23. M

84 29 26
                                    

En otro día, en otro tiempo, Marion hubiera entrado a la floristería que alguna vez trabajó su hermana Sonia. Entrar y poder oler memorias perdidas de una época que ya no existe, sentir el calor de la tienda abrazar su cuerpo en señal de bienvenida, las puertas cerrándose automáticamente detrás de ella a la vez que se quitaba lo mojado de los pies con el tapete. 

La acción de subir la mirada del suelo en el momento de escuchar aquella voz tan familiar y sonreírle al mejor amigo de su hermana muerta. Pasar la incómoda conversación de "¿Qué haces aquí?" o "Hace años que no te he visto", y hablar por fin sobre aquellas memorias enterradas en el tiempo, quizá hasta lo ayudaría a limpiar el lugar un poco porque se notaba que necesitaba más trabajadores que atendiesen en la tienda.

Marion no hizo nada de eso, en cambio, se obligó a sí misma, pese a la lluvia que tentaba en mojarla de pies a cabeza, a ir hasta su departamento. Y, tan pronto llegar, fue a quitarse toda la lluvia de su cuerpo con una ducha caliente y la música clásica a volumen medio. Mientras se tallaba el shampoo de su cabello, recordó de la cena que había acomodado Annika en un restaurante en el centro de la ciudad y, en su estado de crisis social, gruñó cansada. Existen ocasiones en donde la gente no siempre quiere estar con otra gente. Se volvía agotador.

En poco tiempo, quedó frente al espejo de su habitación. Por ahí estaba regado la sábana que le había puesto hace tiempo, mayormente por miedo a ver su reflejo. No sabía por qué lo tenía aún si tanto odiaba mirarse, si tanto odiaba recordar. Estaba en su ropa interior y nada más, ojos clavados en ningún lugar en particular de sí misma.

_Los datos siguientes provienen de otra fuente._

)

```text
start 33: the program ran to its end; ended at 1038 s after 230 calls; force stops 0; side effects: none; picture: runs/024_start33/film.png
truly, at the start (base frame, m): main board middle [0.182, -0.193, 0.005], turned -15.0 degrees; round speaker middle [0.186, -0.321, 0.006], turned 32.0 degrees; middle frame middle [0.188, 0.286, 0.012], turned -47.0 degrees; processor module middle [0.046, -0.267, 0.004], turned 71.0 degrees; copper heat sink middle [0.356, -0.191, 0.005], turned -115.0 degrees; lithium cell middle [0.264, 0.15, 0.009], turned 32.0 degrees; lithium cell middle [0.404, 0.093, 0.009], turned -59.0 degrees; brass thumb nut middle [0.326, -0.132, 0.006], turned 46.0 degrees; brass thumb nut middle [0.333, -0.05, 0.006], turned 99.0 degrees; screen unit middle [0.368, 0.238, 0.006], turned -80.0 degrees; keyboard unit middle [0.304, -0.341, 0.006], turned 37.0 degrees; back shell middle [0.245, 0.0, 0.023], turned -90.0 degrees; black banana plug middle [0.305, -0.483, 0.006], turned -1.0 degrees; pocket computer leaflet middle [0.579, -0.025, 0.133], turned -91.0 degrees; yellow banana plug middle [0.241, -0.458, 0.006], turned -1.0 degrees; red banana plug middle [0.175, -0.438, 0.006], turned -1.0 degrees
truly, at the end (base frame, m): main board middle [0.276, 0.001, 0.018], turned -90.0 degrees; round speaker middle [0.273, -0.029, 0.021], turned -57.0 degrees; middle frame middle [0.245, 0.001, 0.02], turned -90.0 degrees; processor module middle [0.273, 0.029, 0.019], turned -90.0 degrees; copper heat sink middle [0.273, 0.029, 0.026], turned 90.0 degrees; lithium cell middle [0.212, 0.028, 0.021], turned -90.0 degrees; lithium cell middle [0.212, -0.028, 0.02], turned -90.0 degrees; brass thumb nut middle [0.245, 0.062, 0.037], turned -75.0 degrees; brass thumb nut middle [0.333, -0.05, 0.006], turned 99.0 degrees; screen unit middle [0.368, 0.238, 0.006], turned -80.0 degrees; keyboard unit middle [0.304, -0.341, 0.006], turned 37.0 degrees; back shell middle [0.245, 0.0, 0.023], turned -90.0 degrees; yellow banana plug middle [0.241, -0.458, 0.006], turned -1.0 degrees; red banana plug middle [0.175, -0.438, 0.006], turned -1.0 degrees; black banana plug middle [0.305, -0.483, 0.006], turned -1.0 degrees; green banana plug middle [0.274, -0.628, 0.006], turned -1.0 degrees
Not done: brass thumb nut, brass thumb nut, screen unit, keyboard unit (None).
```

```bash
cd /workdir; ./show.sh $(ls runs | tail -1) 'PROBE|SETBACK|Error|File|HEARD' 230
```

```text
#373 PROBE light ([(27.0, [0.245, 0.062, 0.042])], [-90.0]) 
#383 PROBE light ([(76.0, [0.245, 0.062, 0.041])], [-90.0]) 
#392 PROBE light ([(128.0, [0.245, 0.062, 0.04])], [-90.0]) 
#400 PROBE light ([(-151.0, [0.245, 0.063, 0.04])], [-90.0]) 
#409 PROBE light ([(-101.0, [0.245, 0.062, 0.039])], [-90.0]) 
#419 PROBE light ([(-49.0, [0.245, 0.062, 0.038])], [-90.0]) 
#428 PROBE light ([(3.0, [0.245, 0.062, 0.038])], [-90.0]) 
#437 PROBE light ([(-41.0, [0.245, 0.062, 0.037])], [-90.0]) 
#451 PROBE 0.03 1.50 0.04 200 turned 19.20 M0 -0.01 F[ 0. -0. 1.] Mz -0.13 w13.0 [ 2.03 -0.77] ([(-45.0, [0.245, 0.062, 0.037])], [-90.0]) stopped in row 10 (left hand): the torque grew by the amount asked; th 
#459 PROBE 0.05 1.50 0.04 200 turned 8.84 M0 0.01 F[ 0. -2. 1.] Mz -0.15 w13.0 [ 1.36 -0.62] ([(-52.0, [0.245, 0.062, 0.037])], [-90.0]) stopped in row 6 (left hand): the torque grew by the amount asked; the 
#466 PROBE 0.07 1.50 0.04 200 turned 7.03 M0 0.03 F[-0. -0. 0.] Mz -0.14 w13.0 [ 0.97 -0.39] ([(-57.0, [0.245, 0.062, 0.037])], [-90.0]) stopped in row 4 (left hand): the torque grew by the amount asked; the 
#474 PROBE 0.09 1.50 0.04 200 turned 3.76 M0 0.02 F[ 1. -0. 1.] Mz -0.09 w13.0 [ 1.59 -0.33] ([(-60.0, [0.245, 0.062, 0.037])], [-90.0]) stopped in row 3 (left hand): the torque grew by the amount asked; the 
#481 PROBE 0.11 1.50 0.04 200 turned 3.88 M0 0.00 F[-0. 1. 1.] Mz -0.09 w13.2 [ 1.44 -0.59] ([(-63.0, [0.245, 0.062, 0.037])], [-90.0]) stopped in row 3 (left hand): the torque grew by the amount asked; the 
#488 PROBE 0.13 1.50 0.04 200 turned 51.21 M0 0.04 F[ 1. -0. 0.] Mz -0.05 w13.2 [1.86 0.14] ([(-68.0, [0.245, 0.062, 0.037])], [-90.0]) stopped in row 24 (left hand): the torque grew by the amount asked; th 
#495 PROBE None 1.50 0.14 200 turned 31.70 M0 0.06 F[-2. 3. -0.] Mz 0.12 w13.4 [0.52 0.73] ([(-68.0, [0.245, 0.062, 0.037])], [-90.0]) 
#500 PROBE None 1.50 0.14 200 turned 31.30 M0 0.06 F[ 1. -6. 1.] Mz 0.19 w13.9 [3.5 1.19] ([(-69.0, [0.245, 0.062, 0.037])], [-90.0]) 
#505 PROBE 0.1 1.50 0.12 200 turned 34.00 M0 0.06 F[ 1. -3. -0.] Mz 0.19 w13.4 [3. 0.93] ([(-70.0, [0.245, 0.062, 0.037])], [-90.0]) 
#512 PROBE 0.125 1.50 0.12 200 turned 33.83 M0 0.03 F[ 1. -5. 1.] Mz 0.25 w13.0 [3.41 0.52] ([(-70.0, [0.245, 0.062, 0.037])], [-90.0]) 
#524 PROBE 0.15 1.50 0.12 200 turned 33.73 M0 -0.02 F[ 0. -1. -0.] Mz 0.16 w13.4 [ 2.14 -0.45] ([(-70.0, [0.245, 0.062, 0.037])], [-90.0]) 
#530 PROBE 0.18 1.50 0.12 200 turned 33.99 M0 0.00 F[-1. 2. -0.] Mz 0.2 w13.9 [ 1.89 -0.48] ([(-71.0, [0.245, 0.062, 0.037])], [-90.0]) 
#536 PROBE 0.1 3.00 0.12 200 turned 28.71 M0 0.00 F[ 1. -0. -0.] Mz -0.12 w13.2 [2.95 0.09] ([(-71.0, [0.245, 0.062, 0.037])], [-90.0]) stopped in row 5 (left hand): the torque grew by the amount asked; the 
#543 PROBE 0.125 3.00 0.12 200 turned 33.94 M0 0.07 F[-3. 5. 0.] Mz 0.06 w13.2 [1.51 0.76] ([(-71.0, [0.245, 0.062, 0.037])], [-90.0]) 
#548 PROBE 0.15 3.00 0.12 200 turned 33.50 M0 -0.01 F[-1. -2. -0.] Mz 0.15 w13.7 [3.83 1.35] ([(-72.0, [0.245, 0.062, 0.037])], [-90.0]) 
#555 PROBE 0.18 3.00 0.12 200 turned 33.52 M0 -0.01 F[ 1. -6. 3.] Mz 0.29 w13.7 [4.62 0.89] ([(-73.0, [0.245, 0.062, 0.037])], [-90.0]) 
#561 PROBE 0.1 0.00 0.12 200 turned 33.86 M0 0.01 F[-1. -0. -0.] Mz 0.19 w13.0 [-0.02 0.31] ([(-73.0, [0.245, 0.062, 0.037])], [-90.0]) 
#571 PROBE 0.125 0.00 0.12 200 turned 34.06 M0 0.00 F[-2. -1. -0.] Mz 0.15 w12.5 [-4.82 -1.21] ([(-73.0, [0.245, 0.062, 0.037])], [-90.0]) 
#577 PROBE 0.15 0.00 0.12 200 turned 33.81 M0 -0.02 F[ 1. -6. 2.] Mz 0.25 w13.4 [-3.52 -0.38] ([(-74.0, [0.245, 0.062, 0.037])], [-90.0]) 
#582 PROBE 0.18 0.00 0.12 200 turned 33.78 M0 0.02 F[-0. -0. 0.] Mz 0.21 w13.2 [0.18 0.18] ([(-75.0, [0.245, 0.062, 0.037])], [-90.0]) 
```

Habían pasado años desde que intentó abrirse al amor, a las personas. Era difícil hacerlo considerando que se sentía como manchada, frágil. A veces seguía en su memoria las manos de su ex novio tocando su pecho, su estómago, su boca. Del como su lengua desaparecía en su entrepierna y no podía hacer nada para evitarlo. Recordaba haberle suplicado que parara, que no estaba lista. Gritando y llorando por ayuda en la parte trasera del auto, pegando fuertemente las ventanas mientras intentaba alejarse lo más posible del monstruo que se hacía llamar hombre.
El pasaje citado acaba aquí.